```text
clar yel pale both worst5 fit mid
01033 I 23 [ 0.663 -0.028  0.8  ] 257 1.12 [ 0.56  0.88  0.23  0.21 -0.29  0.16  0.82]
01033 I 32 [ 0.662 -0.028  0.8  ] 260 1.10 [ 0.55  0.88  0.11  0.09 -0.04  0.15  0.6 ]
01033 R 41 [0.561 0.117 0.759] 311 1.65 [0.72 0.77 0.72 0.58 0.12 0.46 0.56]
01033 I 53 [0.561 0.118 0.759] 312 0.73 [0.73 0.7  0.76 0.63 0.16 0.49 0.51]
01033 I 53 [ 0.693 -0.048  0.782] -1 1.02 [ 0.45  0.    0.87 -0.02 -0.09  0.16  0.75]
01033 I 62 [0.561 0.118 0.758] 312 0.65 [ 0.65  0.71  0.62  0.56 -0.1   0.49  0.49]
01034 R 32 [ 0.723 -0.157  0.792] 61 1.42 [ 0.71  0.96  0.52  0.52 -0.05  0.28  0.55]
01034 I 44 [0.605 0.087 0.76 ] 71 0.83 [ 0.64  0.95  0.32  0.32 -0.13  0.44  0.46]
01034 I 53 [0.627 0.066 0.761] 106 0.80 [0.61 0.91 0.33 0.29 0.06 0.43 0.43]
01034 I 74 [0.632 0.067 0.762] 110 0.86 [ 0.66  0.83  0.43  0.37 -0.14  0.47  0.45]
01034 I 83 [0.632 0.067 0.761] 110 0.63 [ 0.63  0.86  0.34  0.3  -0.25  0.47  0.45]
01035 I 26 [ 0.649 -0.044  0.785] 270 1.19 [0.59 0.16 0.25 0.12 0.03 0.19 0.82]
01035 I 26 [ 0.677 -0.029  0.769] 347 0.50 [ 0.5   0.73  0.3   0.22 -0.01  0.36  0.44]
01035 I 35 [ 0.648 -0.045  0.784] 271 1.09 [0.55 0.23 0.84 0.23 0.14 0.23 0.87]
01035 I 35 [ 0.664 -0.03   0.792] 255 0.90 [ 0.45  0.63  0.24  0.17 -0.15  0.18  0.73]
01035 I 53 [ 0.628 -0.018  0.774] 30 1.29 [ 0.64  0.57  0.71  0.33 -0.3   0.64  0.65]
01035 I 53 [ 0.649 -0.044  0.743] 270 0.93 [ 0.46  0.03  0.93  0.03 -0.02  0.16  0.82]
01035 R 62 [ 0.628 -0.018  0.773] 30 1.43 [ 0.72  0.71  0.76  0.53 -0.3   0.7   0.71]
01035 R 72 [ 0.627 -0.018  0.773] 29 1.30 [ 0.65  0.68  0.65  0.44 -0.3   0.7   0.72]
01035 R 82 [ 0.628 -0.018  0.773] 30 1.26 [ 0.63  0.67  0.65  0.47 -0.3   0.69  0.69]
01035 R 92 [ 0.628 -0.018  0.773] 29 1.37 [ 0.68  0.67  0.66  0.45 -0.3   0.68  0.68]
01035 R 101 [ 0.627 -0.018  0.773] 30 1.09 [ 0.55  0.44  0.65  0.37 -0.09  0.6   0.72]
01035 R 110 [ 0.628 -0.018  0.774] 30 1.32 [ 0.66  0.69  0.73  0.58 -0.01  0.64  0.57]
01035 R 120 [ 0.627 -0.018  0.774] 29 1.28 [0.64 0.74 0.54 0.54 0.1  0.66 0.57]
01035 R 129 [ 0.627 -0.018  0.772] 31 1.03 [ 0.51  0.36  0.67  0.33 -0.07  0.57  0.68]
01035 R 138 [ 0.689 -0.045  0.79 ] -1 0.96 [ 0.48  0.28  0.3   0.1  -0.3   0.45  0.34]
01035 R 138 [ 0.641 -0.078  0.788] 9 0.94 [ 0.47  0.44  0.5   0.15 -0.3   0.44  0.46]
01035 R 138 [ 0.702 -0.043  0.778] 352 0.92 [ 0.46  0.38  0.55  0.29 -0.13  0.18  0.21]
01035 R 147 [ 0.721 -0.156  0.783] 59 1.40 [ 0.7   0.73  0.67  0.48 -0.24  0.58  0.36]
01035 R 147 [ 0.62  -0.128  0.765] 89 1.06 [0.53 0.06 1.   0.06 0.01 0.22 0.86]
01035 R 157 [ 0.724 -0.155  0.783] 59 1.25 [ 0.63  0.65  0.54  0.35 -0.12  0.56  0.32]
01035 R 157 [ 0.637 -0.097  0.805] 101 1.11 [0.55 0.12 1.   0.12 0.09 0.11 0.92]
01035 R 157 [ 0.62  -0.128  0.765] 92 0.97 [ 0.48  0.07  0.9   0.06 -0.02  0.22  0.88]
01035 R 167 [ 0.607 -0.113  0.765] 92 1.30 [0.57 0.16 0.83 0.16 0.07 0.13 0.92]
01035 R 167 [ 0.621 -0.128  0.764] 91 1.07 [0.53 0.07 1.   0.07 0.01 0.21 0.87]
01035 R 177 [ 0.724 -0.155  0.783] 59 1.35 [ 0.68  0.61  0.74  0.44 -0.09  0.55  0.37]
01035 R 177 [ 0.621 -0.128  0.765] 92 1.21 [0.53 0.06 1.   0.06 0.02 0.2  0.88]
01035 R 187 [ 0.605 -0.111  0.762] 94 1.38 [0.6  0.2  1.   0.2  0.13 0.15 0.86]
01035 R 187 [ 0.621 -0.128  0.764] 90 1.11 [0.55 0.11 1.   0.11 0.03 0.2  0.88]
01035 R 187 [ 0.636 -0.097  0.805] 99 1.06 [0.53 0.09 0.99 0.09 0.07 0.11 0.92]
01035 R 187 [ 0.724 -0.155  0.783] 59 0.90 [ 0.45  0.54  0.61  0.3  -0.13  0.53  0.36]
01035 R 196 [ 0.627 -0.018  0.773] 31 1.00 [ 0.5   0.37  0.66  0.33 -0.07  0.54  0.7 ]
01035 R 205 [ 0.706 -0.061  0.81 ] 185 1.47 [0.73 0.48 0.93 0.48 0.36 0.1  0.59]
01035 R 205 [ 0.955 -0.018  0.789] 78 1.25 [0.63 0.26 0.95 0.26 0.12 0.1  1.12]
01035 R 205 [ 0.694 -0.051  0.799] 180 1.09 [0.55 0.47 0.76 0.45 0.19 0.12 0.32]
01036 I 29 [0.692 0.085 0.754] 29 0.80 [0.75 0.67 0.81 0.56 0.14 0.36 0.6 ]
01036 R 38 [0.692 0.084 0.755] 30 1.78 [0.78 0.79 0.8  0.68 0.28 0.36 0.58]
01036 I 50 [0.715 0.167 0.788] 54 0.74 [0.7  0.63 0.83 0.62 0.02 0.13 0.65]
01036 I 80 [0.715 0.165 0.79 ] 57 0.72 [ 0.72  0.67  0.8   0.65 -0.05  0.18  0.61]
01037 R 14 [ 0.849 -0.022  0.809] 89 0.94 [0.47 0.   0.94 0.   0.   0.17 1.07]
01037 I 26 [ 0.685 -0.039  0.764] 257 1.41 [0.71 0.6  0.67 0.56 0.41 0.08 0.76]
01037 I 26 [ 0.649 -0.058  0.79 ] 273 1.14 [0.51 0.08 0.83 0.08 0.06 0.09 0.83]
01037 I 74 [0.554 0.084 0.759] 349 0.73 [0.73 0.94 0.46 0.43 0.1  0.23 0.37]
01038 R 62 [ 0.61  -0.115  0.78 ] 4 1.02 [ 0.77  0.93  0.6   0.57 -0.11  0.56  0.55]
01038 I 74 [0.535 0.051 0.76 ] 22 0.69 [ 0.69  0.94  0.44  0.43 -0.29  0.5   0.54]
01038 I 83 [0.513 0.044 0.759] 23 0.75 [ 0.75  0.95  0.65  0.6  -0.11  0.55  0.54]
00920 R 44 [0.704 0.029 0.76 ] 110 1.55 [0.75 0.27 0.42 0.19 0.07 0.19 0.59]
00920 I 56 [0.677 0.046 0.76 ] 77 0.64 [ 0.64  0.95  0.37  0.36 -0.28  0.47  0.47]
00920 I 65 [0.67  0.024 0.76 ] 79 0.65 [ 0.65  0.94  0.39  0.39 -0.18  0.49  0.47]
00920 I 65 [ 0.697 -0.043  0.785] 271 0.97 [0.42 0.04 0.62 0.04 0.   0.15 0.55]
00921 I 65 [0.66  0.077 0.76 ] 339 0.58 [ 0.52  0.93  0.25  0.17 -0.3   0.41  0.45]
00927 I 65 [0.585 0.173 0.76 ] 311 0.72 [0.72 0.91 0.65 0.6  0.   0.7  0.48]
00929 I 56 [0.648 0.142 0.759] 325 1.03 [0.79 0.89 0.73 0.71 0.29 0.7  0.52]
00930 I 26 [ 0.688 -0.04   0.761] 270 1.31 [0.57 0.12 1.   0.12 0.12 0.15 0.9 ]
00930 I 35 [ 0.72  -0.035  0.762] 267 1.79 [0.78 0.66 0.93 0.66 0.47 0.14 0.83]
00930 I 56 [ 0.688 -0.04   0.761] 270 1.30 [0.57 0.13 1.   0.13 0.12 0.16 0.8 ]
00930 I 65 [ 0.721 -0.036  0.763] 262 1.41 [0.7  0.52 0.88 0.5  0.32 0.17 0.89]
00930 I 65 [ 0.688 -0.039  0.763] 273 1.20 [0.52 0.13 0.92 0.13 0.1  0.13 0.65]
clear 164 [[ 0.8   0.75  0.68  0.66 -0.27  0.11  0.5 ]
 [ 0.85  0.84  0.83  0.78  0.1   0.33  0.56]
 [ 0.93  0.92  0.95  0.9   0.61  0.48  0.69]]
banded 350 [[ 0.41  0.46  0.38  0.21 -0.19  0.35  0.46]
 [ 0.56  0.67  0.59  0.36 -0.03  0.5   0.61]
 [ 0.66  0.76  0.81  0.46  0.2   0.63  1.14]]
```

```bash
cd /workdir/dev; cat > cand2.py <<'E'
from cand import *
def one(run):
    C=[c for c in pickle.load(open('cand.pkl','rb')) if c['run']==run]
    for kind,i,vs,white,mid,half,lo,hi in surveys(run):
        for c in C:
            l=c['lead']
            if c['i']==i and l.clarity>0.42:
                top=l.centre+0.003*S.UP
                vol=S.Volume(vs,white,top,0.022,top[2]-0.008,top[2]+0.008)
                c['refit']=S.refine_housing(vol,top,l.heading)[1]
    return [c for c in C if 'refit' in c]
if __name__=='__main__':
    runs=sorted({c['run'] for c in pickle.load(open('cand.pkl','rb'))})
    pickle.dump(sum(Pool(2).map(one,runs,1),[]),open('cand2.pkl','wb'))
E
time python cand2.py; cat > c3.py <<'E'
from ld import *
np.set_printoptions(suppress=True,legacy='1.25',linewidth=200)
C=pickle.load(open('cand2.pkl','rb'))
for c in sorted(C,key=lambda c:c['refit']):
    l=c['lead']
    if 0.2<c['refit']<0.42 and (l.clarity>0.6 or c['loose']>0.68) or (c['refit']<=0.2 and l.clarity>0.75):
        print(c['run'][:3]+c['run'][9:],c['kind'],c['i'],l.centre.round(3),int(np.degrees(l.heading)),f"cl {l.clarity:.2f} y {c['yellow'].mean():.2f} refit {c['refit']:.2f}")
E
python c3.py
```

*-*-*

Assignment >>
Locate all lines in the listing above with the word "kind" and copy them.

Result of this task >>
    for kind,i,vs,white,mid,half,lo,hi in surveys(run):
        print(c['run'][:3]+c['run'][9:],c['kind'],c['i'],l.centre.round(3),int(np.degrees(l.heading)),f"cl {l.clarity:.2f} y {c['yellow'].mean():.2f} refit {c['refit']:.2f}")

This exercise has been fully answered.